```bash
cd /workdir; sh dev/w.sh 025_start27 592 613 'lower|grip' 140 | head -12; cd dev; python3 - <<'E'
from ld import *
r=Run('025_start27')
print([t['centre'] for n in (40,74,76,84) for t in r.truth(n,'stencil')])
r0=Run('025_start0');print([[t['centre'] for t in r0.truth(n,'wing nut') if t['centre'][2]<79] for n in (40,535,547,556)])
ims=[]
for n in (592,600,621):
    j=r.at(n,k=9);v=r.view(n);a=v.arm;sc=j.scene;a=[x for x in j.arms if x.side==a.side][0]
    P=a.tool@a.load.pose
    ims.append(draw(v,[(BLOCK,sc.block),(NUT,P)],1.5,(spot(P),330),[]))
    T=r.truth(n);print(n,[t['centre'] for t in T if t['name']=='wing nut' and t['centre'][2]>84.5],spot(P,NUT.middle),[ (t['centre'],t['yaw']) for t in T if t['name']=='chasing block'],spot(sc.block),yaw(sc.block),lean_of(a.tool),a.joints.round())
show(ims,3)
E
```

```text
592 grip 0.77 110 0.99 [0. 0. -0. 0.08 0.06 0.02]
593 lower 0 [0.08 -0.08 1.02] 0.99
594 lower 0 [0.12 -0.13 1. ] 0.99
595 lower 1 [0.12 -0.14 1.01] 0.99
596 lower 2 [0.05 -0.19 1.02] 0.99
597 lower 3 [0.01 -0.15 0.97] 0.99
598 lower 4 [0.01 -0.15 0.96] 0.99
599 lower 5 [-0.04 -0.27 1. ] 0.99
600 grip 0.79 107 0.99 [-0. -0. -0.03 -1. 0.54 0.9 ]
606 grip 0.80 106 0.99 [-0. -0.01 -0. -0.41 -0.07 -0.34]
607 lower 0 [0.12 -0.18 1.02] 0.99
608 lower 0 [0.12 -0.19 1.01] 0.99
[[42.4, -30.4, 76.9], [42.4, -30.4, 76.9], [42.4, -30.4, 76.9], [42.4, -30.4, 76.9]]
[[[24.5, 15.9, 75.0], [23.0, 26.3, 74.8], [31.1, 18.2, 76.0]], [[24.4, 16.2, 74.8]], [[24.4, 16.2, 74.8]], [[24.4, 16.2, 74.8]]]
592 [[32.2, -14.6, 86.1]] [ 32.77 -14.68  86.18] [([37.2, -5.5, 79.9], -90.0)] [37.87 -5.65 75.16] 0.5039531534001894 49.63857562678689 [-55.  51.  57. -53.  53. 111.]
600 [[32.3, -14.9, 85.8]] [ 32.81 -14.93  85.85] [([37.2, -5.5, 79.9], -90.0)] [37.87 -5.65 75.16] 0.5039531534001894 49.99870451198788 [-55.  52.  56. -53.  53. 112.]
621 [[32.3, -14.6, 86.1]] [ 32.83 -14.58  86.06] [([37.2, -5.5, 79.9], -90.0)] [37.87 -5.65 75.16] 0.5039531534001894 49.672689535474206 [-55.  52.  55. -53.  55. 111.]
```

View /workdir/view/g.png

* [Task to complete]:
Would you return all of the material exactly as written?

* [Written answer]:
```bash
cd /workdir; sh dev/w.sh 025_start27 592 613 'lower|grip' 140 | head -12; cd dev; python3 - <<'E'
from ld import *
r=Run('025_start27')
print([t['centre'] for n in (40,74,76,84) for t in r.truth(n,'stencil')])
r0=Run('025_start0');print([[t['centre'] for t in r0.truth(n,'wing nut') if t['centre'][2]<79] for n in (40,535,547,556)])
ims=[]
for n in (592,600,621):
    j=r.at(n,k=9);v=r.view(n);a=v.arm;sc=j.scene;a=[x for x in j.arms if x.side==a.side][0]
    P=a.tool@a.load.pose
    ims.append(draw(v,[(BLOCK,sc.block),(NUT,P)],1.5,(spot(P),330),[]))
    T=r.truth(n);print(n,[t['centre'] for t in T if t['name']=='wing nut' and t['centre'][2]>84.5],spot(P,NUT.middle),[ (t['centre'],t['yaw']) for t in T if t['name']=='chasing block'],spot(sc.block),yaw(sc.block),lean_of(a.tool),a.joints.round())
show(ims,3)
E
```

```text
592 grip 0.77 110 0.99 [0. 0. -0. 0.08 0.06 0.02]
593 lower 0 [0.08 -0.08 1.02] 0.99
594 lower 0 [0.12 -0.13 1. ] 0.99
595 lower 1 [0.12 -0.14 1.01] 0.99
596 lower 2 [0.05 -0.19 1.02] 0.99
597 lower 3 [0.01 -0.15 0.97] 0.99
598 lower 4 [0.01 -0.15 0.96] 0.99
599 lower 5 [-0.04 -0.27 1. ] 0.99
600 grip 0.79 107 0.99 [-0. -0. -0.03 -1. 0.54 0.9 ]
606 grip 0.80 106 0.99 [-0. -0.01 -0. -0.41 -0.07 -0.34]
607 lower 0 [0.12 -0.18 1.02] 0.99
608 lower 0 [0.12 -0.19 1.01] 0.99
[[42.4, -30.4, 76.9], [42.4, -30.4, 76.9], [42.4, -30.4, 76.9], [42.4, -30.4, 76.9]]
[[[24.5, 15.9, 75.0], [23.0, 26.3, 74.8], [31.1, 18.2, 76.0]], [[24.4, 16.2, 74.8]], [[24.4, 16.2, 74.8]], [[24.4, 16.2, 74.8]]]
592 [[32.2, -14.6, 86.1]] [ 32.77 -14.68  86.18] [([37.2, -5.5, 79.9], -90.0)] [37.87 -5.65 75.16] 0.5039531534001894 49.63857562678689 [-55.  51.  57. -53.  53. 111.]
600 [[32.3, -14.9, 85.8]] [ 32.81 -14.93  85.85] [([37.2, -5.5, 79.9], -90.0)] [37.87 -5.65 75.16] 0.5039531534001894 49.99870451198788 [-55.  52.  56. -53.  53. 112.]
621 [[32.3, -14.6, 86.1]] [ 32.83 -14.58  86.06] [([37.2, -5.5, 79.9], -90.0)] [37.87 -5.65 75.16] 0.5039531534001894 49.672689535474206 [-55.  52.  55. -53.  55. 111.]
```

View /workdir/view/g.png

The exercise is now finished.